Publicado em 11 de maio de 2020 às 08h08.

Última atualização em 11 de maio de 2020 às 13h42.

Neste momento, o mundo todo precisa lidar com uma grande questão. E não se trata de como fazer a economia crescer novamente. Felizmente sabemos a resposta para isso. As experiências que já tivemos anteriormente nos ajudaram a desenvolver fórmulas para a revitalização da economia. A grande questão à qual me refiro e para a qual devemos achar uma resposta é: Vamos fazer o mundo regredir para onde estava antes do novo coronavírus chegar, ou vamos redesenhá-lo?

Não é preciso dizer que o mundo pré-corona não era bom para nós. Antes da pandemia se tornar notícia, estávamos literalmente contando os dias até que todo planeta se tornasse inadequado para a existência humana através de alguma catástrofe climática; ou desemprego maciço em decorrência da inteligência artificial; sem falar nas consequências depois que a concentração de riquezas atingisse um nível explosivo. Estávamos conscientizando uns ao outros que a década atual seria a década da última chance.

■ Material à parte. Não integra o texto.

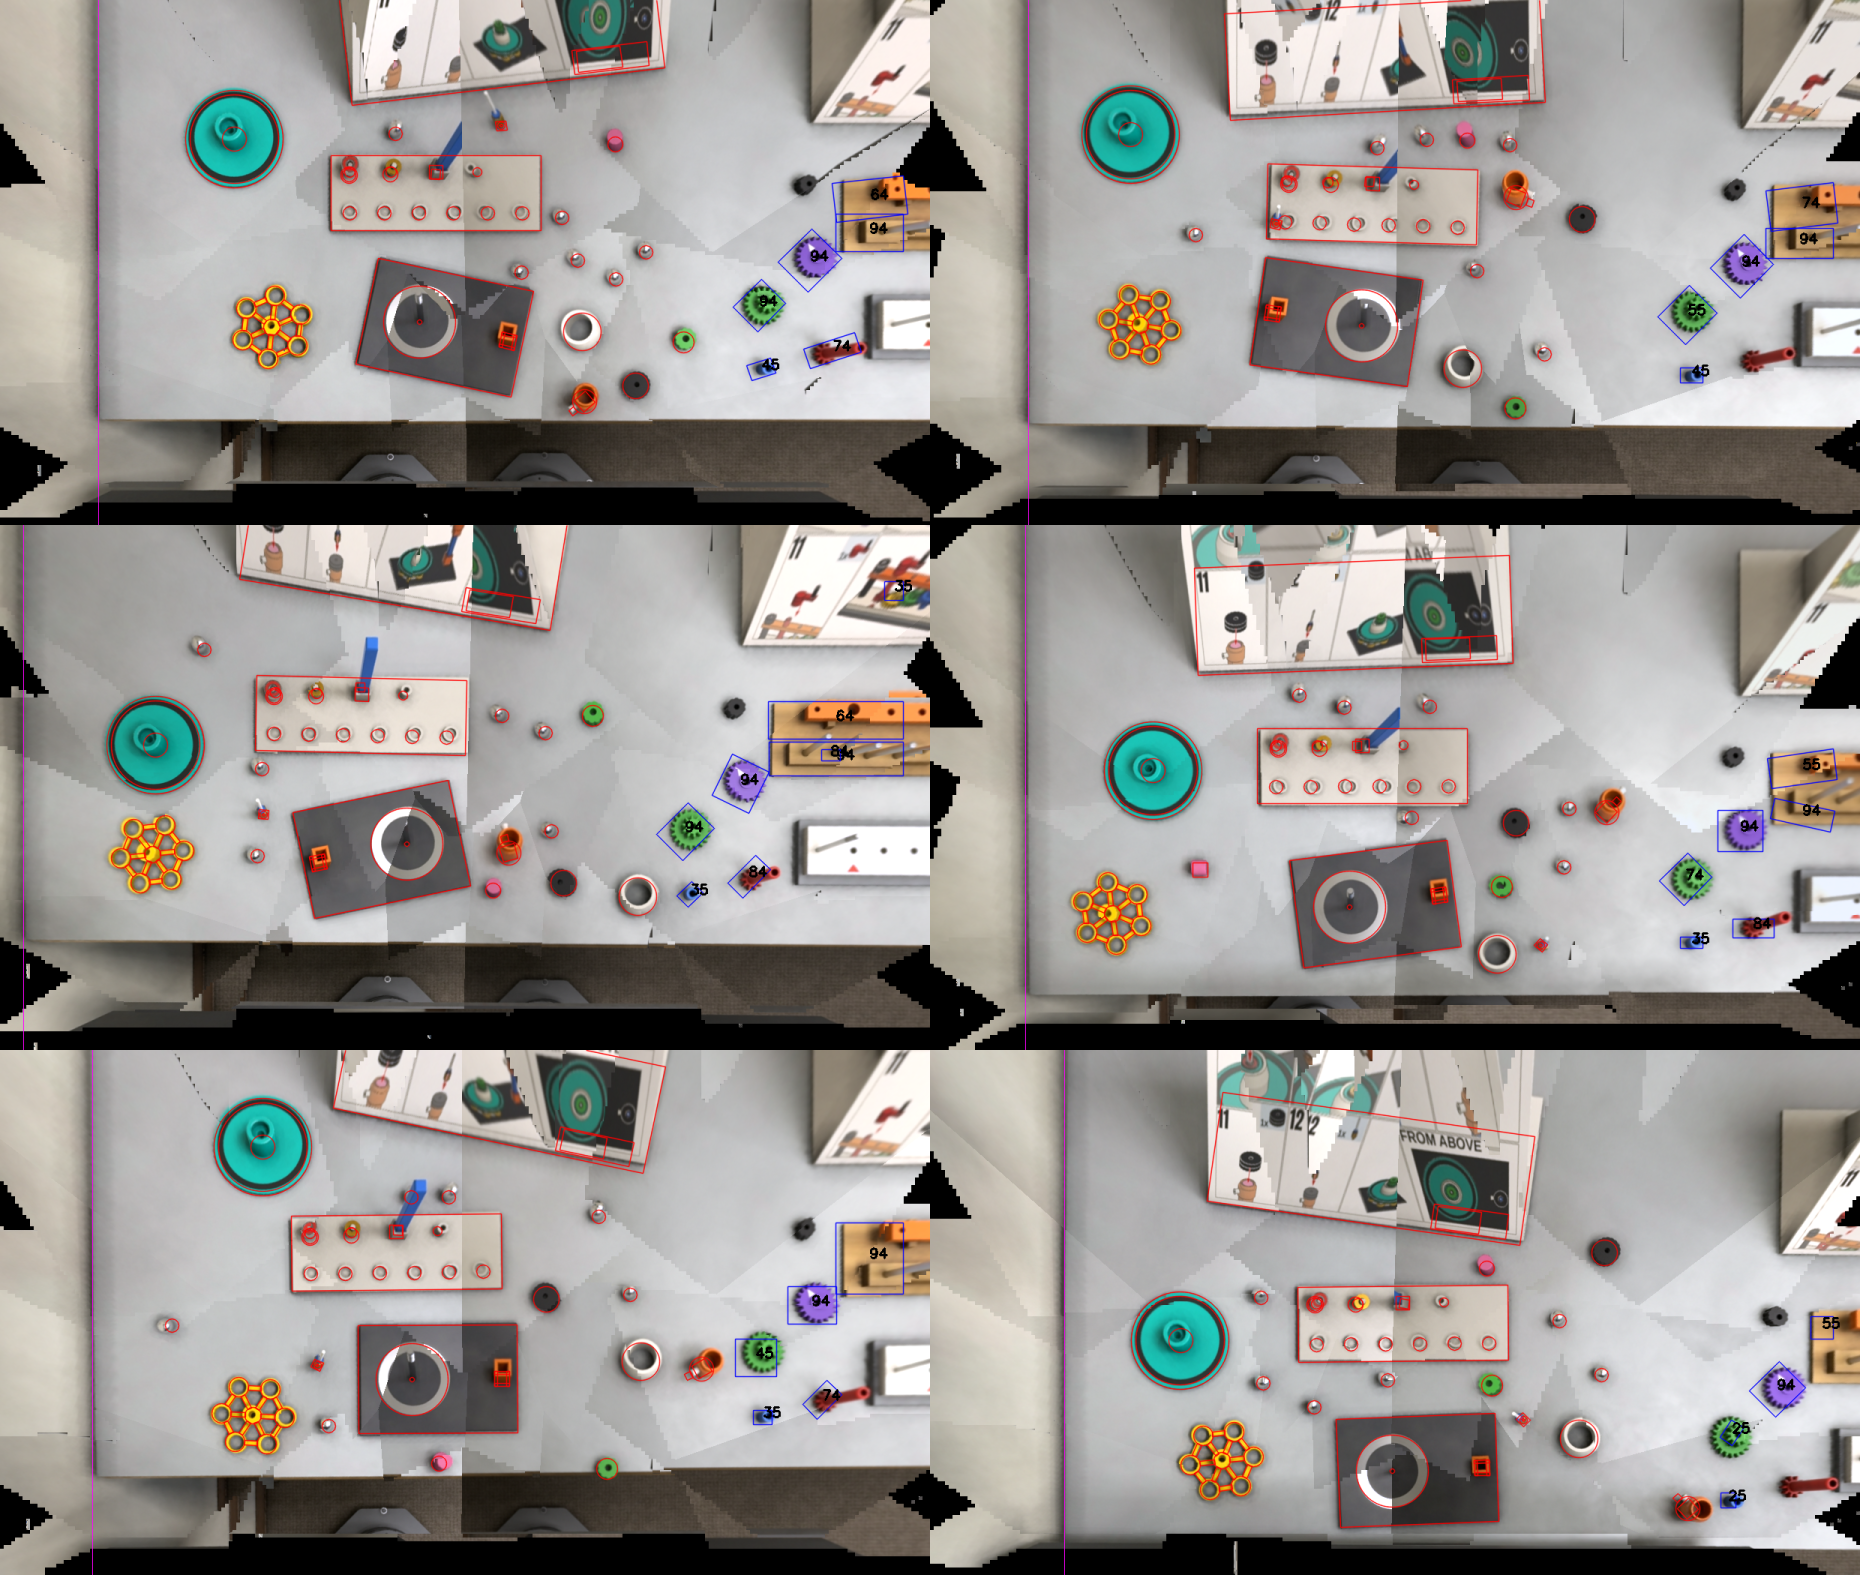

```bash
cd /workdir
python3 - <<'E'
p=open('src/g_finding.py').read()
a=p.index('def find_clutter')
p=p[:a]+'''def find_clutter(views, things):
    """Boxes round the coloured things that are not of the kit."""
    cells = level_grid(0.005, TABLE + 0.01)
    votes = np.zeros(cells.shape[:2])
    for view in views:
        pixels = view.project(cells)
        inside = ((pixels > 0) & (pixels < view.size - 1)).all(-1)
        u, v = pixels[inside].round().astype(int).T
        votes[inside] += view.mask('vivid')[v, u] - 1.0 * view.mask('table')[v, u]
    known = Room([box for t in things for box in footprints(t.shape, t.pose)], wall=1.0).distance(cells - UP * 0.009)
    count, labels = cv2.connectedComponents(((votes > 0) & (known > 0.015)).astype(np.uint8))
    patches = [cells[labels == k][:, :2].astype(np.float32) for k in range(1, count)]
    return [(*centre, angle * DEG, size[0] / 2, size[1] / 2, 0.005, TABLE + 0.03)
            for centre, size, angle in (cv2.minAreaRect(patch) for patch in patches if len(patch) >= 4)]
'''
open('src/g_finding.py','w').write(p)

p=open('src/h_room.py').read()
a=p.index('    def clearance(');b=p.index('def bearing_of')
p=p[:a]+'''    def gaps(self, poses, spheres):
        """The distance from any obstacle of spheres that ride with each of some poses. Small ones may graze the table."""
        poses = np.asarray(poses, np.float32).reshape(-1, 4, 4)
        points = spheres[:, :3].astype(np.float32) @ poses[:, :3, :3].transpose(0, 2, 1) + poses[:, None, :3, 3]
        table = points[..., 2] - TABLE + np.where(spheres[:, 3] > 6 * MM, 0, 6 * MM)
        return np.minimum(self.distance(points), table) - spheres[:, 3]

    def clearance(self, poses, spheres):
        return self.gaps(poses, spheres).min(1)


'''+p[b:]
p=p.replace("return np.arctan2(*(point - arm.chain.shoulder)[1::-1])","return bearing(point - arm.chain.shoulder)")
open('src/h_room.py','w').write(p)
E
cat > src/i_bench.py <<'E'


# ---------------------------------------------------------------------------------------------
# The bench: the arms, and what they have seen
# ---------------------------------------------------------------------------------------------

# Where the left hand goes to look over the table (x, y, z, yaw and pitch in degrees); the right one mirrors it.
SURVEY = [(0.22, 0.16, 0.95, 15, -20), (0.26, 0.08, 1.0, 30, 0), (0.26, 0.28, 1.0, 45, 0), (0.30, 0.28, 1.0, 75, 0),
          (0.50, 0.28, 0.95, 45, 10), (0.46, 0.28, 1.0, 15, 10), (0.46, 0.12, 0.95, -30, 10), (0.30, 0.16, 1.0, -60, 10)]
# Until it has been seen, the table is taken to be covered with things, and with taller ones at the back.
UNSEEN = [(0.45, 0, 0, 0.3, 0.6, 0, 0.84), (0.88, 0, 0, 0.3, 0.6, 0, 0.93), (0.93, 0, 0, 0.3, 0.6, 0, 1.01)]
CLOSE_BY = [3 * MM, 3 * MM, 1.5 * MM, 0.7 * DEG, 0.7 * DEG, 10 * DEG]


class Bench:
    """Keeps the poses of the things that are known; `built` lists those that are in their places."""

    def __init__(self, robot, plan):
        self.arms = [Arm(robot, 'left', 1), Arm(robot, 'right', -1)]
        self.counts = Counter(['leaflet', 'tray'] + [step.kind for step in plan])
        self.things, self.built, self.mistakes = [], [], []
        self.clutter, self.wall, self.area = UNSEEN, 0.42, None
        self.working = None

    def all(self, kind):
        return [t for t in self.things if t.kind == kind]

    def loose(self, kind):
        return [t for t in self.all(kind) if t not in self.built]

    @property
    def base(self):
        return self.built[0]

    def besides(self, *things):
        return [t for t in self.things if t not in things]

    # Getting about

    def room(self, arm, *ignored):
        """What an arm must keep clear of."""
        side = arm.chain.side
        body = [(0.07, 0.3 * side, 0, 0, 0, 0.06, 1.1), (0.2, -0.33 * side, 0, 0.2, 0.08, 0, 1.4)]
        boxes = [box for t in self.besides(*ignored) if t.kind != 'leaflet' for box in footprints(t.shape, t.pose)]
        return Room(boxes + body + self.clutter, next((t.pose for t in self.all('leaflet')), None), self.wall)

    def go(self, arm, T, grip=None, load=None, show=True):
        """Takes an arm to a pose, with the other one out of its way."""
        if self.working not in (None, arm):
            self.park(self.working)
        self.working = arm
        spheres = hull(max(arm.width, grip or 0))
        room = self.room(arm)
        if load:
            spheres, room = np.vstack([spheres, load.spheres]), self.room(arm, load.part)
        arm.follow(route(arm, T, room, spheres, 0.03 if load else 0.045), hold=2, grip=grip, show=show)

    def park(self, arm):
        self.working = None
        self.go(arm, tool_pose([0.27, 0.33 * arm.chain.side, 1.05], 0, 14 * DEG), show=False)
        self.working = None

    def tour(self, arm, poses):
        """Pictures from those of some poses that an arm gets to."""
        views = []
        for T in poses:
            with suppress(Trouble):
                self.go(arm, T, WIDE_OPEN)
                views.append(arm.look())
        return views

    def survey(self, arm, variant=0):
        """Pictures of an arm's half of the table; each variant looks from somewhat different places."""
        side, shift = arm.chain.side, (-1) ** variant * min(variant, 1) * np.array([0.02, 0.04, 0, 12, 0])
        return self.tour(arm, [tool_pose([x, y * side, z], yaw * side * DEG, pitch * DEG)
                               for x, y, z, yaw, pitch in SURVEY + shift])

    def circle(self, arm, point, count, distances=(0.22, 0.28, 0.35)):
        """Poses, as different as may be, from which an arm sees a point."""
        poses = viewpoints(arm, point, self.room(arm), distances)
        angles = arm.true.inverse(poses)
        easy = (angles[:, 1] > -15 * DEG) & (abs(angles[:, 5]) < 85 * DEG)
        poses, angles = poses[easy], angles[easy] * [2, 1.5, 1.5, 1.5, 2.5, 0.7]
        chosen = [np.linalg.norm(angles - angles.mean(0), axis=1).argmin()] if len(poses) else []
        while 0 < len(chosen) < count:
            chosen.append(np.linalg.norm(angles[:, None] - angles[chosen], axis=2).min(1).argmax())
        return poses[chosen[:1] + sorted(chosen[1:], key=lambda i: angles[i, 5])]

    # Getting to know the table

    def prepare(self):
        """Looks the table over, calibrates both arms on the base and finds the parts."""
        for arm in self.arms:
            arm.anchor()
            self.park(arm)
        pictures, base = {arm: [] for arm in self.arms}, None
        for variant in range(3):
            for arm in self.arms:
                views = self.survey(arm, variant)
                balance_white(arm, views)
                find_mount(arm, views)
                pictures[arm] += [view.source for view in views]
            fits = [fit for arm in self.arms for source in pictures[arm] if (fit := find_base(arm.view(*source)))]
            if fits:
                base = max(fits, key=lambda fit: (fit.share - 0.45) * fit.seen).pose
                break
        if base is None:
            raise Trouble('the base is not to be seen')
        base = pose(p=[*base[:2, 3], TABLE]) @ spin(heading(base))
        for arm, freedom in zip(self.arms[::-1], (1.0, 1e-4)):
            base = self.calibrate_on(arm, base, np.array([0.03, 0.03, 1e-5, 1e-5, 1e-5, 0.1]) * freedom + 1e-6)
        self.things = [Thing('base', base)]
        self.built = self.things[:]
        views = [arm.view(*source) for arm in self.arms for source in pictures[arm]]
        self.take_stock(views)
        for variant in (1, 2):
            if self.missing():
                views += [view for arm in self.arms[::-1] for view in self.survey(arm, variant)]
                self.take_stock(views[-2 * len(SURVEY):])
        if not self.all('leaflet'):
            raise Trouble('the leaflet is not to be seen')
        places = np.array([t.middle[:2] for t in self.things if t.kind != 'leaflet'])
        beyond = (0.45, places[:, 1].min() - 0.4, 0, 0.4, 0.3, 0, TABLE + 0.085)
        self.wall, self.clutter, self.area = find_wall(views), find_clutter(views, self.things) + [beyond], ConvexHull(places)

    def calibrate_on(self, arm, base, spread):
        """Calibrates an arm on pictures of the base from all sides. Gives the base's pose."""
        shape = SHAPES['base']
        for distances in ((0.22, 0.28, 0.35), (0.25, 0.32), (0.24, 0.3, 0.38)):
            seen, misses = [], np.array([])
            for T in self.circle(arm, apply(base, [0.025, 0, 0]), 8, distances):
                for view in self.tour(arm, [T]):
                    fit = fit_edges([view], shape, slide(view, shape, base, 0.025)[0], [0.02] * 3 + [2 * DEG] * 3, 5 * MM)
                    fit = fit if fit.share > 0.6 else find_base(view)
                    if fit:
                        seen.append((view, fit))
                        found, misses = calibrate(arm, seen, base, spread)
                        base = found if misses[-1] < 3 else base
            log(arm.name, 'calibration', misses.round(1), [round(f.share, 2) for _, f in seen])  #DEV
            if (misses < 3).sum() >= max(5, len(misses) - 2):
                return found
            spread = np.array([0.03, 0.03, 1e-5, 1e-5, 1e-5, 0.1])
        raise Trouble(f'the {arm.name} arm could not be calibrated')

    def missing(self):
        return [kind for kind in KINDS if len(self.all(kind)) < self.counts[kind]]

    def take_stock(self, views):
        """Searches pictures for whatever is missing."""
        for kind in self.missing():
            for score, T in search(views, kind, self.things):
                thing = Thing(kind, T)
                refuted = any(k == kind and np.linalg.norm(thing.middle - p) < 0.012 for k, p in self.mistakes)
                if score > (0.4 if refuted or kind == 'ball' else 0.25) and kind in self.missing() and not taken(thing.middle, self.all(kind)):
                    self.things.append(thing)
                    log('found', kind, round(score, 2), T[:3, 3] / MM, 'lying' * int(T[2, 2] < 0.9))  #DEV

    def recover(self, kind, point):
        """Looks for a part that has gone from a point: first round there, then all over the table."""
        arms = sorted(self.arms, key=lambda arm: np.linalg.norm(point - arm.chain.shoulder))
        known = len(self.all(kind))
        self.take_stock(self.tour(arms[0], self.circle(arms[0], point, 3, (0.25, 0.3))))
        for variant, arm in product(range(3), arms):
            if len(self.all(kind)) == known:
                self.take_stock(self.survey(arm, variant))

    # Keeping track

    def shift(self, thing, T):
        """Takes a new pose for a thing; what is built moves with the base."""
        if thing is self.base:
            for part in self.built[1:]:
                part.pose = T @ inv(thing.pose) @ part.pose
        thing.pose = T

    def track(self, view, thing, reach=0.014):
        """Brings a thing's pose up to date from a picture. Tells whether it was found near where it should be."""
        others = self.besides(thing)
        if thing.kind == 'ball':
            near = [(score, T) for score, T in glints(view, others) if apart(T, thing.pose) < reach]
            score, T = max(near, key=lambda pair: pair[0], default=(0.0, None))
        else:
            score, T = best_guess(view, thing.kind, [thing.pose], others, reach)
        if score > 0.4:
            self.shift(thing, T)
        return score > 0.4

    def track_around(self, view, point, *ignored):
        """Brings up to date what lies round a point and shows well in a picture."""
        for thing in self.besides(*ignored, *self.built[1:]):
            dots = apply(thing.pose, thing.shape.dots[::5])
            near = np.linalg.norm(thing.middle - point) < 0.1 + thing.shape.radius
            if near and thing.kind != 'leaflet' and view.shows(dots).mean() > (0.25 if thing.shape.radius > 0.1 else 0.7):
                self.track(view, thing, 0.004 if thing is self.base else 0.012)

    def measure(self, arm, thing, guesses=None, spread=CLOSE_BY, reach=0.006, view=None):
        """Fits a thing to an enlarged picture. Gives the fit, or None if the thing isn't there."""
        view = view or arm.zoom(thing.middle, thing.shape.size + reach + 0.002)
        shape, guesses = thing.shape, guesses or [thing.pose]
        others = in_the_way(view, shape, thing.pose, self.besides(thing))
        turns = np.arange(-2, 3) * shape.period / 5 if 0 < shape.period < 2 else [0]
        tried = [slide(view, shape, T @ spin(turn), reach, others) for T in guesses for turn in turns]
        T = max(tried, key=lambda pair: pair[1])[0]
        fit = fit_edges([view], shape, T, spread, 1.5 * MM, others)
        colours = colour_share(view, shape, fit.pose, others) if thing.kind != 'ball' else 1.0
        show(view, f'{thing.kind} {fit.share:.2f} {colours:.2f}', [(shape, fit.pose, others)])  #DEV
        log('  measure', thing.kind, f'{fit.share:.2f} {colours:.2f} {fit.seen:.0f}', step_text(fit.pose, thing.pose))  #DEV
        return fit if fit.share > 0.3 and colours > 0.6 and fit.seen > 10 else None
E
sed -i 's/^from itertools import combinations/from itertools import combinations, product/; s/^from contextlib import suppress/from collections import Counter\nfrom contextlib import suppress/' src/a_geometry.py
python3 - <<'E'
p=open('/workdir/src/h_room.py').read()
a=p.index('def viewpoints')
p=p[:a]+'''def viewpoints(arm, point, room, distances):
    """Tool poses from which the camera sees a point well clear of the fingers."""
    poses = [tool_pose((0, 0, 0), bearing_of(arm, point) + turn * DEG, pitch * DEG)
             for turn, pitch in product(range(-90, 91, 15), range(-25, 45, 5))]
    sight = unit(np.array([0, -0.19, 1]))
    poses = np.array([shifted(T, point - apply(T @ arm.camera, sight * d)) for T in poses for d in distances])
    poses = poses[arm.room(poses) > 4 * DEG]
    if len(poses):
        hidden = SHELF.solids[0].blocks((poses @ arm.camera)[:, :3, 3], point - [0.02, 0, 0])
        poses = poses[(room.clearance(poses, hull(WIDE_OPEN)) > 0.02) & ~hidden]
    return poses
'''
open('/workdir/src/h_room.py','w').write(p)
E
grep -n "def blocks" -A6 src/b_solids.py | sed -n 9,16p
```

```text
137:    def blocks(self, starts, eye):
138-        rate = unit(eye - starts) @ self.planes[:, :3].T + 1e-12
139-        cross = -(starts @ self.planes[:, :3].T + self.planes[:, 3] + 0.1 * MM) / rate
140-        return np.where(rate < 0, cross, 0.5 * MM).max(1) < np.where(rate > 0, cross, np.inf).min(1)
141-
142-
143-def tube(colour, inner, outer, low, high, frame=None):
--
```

Então, devemos deixar que o mundo volte ao ponto em que estava? A escolha é inteiramente nossa. O coronavírus mudou repentinamente o curso da situação e abriu audaciosas possibilidades que nunca existiram antes. De repente, não estamos mais em uma tábula rasa. Podemos seguir a direção que quisermos. Antes de reiniciarmos a economia, devemos ter em mente que tipo de economia queremos. Primeiro e mais importante: economia é um meio para nos ajudar a alcançar os objetivos estabelecidos por nós. A economia não deve nos fazer sentir desamparados e não deve se comportar como uma armadilha mortal projetada para nos punir. É uma ferramenta criada por nós. Devemos ter isso em mente para que continuemos projetando-a e redesenhando-a até que isso permita que cheguemos à maior felicidade coletiva possível.

Se em algum momento sentirmos que a economia não está nos levando aonde queremos ir, saberemos imediatamente que existe algo errado com os mecanismos que estamos usando. Tudo o que precisamos fazer é consertá-los. Não podemos dar desculpas do tipo: “Não podemos alcançar nossos objetivos porque nossas ferramentas não nos permitem fazer isso”. Se a ideia é criar um mundo com zero emissão líquida de carbono, devemos construir ferramentas para isso. Se queremos um mundo com zero desemprego, fazemos o mesmo. Se queremos um mundo onde não haverá concentração de riqueza, fazemos o mesmo. É tudo sobre a construção das ferramentas certas. O poder está em nós, nada é impossível para os seres humanos.

A notícia mais reconfortante é que a crise do coronavírus nos oferece oportunidades quase ilimitadas para começar de novo. Podemos começar a projetar nosso hardware e nosso software em uma tela quase limpa.

A recuperação pós-coronavírus deve ser uma recuperação da consciência social

Uma simples decisão global unânime nos ajudará extraordinariamente: a instrução clara de que não queremos voltar para onde estávamos.

Os governos devem garantir aos cidadãos que os programas de recuperação que virão sejam diferentes de todos os criados anteriormente. Não deve ser, como de costume, uma medida de recuperação para restabelecer apenas os negócios. Deve ser uma recuperação focada nas pessoas e no planeta; e os negócios passariam a desempenhar um papel fundamental para que isso aconteça.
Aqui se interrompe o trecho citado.